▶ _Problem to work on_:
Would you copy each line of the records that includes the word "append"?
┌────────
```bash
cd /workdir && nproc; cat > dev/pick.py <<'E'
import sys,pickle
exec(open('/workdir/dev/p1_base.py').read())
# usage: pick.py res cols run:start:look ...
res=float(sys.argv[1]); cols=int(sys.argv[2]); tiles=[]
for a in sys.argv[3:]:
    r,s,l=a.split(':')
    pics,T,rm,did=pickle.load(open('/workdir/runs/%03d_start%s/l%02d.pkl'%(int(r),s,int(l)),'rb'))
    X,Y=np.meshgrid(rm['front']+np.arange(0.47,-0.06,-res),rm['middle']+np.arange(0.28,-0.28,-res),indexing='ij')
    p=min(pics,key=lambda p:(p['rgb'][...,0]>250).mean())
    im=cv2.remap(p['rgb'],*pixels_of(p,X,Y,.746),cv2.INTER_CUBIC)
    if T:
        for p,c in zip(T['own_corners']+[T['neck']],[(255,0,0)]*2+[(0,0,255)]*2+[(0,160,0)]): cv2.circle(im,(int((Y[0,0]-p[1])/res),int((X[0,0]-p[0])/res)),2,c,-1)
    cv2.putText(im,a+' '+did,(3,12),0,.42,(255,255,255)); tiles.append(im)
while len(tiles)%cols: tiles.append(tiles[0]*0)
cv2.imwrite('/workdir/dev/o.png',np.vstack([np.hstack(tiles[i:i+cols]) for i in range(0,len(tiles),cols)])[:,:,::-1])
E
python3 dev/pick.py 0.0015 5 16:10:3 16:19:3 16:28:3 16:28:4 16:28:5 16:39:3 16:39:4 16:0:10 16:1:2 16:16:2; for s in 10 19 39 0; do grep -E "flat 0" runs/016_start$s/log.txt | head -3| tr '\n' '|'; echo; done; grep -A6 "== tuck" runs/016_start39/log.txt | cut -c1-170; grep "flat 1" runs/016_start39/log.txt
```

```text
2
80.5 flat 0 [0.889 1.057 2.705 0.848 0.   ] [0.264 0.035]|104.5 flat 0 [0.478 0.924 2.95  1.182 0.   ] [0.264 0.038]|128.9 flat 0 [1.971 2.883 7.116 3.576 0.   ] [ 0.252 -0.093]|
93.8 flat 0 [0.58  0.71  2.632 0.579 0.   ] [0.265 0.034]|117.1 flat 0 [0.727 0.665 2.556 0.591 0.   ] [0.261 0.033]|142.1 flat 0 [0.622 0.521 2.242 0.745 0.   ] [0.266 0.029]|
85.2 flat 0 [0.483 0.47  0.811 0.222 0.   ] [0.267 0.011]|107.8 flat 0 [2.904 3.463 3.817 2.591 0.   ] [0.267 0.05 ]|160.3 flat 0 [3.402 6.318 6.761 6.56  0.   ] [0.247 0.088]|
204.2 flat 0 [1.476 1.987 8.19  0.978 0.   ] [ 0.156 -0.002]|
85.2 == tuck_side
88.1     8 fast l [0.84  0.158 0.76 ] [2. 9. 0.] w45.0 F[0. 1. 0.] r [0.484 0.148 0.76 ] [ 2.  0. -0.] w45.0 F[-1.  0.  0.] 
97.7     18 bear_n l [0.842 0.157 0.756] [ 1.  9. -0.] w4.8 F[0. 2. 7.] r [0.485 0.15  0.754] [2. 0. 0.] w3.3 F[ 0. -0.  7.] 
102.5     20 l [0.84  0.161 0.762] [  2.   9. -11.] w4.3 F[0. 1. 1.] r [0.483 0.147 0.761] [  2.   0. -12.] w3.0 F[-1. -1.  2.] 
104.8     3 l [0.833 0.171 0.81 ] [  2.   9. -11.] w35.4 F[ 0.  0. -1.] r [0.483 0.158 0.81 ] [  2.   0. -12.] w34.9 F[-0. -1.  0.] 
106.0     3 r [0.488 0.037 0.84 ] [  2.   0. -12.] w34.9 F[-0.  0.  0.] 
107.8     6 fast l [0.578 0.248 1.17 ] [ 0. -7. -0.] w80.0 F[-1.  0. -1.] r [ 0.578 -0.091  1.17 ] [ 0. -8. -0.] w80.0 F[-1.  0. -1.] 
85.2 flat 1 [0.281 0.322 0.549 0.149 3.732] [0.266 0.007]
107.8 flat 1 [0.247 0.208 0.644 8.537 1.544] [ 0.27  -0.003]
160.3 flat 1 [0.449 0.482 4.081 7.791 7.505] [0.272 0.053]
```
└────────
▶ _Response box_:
    cv2.putText(im,a+' '+did,(3,12),0,.42,(255,255,255)); tiles.append(im)
while len(tiles)%cols: tiles.append(tiles[0]*0)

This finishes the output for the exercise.